Cellcos are eager for the implementation of goods and services tax (GST) which is anticipated to be announced in the upcoming Budget 2014 in Parliament on Oct 25.
They are hoping to leverage on this new policy as a channel to cascade the prepaid service tax to consumers.
All the while, cellcos were paying the prepaid service tax to government although they did not collect from the sales of airtime through prepaid top-ups which in turn, weighed down on their earnings.
Recall that cellcos were initially given the green light to pass on the 6% sales tax to prepaid users in Sept 2011. However, this plan was shelved in response to government’s call not to further burden rakyat’s lifestyle.
GST is touted to materialize in 2015.
We welcome this development as this will benefits cellcos in terms of cost savings.
We expect DiGi to benefit the most if this materializes considering that it has the highest proportion (84.0%) of prepaid users to total subscriber base, compared to Maxis (74.8%) and Celcom (77.5%).
Based on our estimation using 2Q13 operating data, DiGi will possibly enjoy the most with 13.6% in earning uplift (based on FY15E PAT), followed by Maxis and Axiata with 7.8% and 6.0% respectively, provided competition and usage remain status quo.
However, we would like to highlight the risk of lower usage (MOU) from prepaid subscribers after the pass through is enforced considering the highly price sensitive nature of this market segment, especially migrants who are the major contributor of the prepaid segment.

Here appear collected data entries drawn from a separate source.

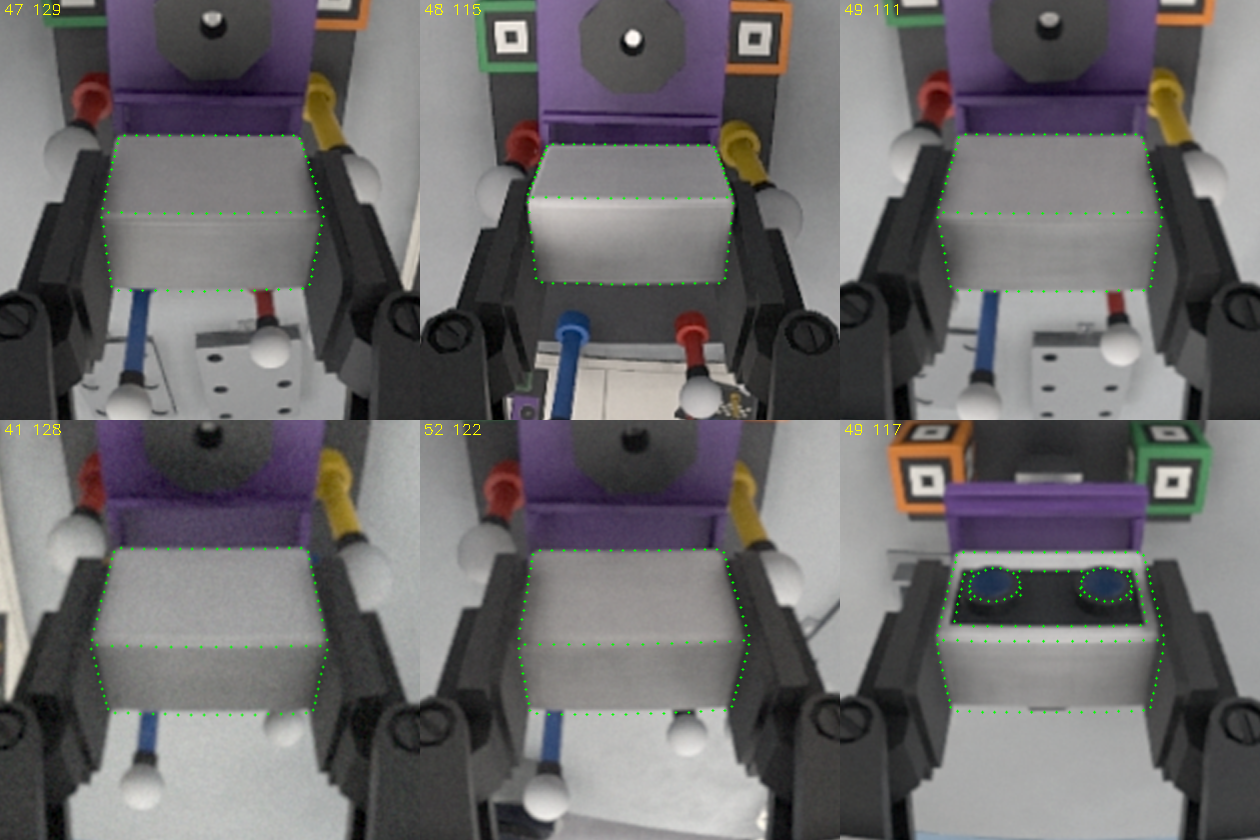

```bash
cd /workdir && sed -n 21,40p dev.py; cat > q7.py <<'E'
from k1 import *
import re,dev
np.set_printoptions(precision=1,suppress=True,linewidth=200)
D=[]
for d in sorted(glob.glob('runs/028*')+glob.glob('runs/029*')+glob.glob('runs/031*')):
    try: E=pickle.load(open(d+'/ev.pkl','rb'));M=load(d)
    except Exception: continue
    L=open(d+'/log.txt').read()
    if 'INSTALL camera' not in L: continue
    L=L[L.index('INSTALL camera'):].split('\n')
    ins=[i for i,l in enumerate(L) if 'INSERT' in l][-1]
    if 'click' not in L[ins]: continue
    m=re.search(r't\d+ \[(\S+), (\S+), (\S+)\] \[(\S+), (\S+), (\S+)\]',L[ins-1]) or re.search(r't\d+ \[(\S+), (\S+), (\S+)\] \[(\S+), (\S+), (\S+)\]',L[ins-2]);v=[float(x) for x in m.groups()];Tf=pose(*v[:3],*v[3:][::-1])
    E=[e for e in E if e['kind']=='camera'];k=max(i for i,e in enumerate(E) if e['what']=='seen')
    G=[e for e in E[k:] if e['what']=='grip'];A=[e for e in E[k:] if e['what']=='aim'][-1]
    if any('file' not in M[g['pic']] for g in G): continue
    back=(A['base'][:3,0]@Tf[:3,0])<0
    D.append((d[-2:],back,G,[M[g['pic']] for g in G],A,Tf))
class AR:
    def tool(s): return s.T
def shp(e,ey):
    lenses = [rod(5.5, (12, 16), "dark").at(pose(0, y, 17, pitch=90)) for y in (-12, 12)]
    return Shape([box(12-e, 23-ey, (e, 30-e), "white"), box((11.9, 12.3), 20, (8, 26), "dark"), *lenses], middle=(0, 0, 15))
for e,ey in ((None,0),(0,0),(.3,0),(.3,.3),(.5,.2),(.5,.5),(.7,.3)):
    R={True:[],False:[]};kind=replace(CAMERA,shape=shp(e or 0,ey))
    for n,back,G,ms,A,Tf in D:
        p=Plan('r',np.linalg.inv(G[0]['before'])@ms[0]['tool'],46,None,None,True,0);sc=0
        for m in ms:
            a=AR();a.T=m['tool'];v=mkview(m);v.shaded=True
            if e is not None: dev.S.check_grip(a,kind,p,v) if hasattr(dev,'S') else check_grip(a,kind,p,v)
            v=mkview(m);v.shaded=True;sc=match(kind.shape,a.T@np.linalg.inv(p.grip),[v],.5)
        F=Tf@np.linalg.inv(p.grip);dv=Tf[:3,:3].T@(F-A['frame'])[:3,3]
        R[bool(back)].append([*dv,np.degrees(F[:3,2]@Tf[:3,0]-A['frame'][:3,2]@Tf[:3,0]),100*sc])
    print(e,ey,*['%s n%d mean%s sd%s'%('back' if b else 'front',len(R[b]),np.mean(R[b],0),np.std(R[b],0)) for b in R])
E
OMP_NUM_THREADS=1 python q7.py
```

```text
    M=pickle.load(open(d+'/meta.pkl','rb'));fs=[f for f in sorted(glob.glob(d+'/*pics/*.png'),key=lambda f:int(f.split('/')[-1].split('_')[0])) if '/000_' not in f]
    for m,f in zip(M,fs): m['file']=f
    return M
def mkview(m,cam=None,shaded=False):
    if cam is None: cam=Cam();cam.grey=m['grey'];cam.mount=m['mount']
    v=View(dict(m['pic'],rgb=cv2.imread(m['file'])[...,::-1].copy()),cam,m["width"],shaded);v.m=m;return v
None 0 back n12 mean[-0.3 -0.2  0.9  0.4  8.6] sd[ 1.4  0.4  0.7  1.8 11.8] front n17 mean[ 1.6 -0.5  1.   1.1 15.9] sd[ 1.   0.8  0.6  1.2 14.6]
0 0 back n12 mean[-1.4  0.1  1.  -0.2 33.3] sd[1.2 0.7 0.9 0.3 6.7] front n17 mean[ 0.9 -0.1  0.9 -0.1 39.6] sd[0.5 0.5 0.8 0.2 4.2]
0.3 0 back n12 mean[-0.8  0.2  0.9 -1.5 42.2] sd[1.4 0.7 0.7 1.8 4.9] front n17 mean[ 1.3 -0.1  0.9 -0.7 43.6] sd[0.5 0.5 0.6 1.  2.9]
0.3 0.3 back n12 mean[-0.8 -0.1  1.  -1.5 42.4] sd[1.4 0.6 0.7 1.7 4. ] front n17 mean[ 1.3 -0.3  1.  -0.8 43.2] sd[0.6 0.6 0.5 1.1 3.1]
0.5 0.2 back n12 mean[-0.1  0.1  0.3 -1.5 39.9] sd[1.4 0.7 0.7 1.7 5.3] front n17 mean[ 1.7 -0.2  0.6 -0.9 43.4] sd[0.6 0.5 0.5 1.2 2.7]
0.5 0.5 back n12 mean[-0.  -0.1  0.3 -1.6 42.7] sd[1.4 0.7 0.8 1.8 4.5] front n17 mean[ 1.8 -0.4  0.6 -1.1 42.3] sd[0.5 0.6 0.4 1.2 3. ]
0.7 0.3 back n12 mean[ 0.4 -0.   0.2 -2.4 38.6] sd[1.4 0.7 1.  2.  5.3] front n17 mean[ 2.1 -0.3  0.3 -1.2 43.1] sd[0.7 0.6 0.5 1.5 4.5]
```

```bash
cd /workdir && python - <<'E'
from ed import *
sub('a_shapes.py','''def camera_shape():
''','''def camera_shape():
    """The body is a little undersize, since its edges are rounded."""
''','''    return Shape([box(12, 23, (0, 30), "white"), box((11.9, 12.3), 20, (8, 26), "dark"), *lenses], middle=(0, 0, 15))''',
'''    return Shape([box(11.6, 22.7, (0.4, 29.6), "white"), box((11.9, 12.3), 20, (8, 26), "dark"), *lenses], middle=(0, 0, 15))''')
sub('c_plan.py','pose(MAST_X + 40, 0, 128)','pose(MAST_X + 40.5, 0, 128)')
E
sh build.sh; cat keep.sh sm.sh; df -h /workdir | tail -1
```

Hence, this may dwarf our bullish estimation above in the short term as usage declines.
We also do not discount that cellcos may use this opportunity to intensify competition by introducing new packages to compensate the higher cost of service with extra air time or download quota to prepaid subscribers which may also neutralize part of the gain from the tax savings.
Irrational competition, regulation of tariffs, FOREX.
Maintained.
Neutral
Positives – Low beta, defensive, strong cash-generation and dividends should underpin the share price.
Negatives – Potential irrational competition, regulatory risks, unable to monetize data, dumb pipes.
We maintain our top picks for now due to the uncertainty of GST implementation while it is still a distance away in 2015, if realized.